VoLTE/IMS Debugging on Samsung Handsets using Sysdump & Samsung IMS Logger

EPC, EUTRAN, IMS / VoLTE, LTE, Mobile Networks, Security, Software, VoIP, , , , , , , ,

Samsung handsets have a feature built in to allow debugging from the handset, called Sysdump.

Entering *#9900# from the Dialing Screen will bring up the Sysdump App, from here you can dump logs from the device, and run a variety of debugging procedures.

Samsung share information about this app publicly on their website,

Sysdump App in Samsung handsets used for debugging the device

But for private LTE operators, the two most interesting options are by far the TCPDUMP START option and IMS Logger, but both are grayed out.

Tapping on them asks for a one-time password and has a challenge key.

OTP Authentication required to unlock IMS Debugging and TCPDUMP on Samsung Sysdump tool

These options are not available in the commercial version of the OS and need to be unlocked with a one time key generated by a tool Samsung for unlocking engineering firmware on handsets.

Luckily this authentication happens client side, which means we can work out the password it’s expecting.

For those interested I’ve done a write up of how I reversed the password validation algorithm to take the key given in the OTP challenge and generate a valid response.

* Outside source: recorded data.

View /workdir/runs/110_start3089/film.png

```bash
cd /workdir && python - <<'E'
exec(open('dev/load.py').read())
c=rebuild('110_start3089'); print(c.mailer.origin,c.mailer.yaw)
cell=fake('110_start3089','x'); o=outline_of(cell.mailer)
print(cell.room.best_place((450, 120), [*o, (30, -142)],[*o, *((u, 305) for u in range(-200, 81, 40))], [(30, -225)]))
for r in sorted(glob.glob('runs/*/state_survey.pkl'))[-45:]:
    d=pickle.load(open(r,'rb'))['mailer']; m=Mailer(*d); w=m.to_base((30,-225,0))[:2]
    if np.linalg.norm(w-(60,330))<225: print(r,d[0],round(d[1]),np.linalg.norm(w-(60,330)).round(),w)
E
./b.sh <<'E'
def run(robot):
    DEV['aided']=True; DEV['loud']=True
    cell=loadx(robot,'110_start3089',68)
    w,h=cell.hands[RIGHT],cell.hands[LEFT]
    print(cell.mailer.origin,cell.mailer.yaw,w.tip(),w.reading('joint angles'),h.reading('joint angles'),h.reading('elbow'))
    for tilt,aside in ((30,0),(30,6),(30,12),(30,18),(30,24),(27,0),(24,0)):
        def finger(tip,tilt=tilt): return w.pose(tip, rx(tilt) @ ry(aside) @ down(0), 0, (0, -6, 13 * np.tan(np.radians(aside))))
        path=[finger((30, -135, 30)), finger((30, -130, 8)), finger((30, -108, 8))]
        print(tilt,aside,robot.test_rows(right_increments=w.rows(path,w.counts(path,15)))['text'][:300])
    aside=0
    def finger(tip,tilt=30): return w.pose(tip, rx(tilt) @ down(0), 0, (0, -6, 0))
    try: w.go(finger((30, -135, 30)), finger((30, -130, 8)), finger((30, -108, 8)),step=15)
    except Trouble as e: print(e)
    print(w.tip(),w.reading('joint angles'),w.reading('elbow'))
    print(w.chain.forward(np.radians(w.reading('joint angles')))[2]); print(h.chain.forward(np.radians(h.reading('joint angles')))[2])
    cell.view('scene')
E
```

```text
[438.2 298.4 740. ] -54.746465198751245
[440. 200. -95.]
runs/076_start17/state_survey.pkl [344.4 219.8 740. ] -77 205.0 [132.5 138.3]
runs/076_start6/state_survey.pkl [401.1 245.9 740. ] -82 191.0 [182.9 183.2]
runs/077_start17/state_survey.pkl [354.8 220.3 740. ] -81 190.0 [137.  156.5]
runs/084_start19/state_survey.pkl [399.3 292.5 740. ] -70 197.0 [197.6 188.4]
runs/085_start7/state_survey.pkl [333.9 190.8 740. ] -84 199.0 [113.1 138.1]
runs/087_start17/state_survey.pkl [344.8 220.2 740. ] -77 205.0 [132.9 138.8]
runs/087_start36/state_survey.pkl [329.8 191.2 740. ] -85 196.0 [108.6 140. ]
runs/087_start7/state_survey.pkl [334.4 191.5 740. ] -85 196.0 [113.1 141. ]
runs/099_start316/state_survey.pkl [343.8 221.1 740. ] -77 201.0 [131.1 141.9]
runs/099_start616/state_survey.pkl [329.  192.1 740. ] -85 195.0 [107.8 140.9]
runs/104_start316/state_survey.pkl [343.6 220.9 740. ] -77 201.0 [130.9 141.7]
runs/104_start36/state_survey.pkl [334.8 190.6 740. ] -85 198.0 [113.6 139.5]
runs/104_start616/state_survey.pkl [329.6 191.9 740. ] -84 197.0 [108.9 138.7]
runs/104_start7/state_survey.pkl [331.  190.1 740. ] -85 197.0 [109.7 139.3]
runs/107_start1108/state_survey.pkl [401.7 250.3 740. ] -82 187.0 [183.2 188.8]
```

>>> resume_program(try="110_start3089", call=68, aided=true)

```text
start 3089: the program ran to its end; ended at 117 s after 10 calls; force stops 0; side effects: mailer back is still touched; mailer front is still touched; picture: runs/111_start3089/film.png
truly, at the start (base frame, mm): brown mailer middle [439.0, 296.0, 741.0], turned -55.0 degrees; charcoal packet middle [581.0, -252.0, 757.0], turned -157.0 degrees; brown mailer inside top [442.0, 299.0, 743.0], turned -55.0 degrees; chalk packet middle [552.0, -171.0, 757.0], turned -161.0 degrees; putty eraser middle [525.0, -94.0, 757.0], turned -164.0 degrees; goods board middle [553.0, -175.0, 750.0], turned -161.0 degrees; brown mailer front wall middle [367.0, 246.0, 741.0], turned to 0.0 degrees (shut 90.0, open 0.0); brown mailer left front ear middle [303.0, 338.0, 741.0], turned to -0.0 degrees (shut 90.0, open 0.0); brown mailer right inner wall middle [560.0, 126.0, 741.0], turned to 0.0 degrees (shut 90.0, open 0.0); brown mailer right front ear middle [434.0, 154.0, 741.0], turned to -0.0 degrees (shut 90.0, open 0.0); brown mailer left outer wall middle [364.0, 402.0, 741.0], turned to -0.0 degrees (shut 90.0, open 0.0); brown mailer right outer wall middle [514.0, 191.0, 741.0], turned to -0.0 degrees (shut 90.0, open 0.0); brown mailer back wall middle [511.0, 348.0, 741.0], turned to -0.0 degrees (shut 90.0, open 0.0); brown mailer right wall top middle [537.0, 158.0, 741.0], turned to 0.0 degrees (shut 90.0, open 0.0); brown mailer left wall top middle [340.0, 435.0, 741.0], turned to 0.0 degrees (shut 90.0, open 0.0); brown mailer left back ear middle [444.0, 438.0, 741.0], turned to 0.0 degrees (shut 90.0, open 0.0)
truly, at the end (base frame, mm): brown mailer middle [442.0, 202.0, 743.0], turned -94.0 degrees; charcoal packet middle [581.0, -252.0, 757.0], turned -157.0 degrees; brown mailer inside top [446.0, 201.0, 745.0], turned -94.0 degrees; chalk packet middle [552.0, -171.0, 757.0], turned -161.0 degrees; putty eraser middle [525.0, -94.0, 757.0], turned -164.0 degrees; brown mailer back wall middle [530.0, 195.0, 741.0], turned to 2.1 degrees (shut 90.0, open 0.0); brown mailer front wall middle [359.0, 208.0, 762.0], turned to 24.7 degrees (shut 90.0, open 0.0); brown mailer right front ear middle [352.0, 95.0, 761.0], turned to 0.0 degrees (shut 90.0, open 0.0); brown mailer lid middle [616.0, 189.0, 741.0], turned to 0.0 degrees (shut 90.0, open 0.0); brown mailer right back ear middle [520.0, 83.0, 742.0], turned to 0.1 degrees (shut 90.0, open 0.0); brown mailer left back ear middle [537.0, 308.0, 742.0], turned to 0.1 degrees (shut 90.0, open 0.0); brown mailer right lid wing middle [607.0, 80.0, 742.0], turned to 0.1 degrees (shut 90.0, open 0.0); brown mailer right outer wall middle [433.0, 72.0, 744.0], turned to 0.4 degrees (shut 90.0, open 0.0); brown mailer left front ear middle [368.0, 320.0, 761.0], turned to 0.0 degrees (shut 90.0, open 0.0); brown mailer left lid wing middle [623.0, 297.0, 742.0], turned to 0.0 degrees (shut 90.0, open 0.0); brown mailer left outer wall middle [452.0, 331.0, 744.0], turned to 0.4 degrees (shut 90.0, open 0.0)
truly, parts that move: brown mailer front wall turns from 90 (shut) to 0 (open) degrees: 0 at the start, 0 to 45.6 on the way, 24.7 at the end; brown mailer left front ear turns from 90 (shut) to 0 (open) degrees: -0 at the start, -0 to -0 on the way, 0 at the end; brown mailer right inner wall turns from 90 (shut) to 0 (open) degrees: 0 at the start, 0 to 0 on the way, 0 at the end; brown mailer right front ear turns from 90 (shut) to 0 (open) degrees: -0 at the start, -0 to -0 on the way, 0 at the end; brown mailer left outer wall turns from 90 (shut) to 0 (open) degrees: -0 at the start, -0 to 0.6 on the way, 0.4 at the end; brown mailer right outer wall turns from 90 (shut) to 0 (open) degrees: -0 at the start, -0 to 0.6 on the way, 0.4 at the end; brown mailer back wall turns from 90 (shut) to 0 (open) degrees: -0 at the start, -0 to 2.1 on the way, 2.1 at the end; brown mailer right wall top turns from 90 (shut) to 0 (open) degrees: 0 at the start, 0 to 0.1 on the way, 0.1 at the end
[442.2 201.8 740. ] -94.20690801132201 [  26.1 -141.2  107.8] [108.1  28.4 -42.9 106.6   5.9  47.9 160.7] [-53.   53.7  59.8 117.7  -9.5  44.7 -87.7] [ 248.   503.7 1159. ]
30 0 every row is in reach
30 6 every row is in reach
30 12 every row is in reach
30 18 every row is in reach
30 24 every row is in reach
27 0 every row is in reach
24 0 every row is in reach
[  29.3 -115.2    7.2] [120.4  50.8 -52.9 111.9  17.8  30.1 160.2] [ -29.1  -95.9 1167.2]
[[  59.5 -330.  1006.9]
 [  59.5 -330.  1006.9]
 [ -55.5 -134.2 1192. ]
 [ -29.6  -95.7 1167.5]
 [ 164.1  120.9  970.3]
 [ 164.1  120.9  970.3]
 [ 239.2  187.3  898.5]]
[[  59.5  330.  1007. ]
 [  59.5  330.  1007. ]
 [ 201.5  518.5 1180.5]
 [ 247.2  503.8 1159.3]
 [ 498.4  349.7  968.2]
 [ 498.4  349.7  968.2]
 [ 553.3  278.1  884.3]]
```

For those who just want to unlock these features you can click here to run the tool that generates the response.

Once you’ve entered the code and successfully unlocked the IMS Debugging tool there’s a few really cool features in the hamburger menu in the top right.

DM View

This shows the SIP / IMS Messaging and the current signal strength parameters (used to determine which RAN type to use (Ie falling back from VoLTE to UMTS / Circuit Switched when the LTE signal strength drops).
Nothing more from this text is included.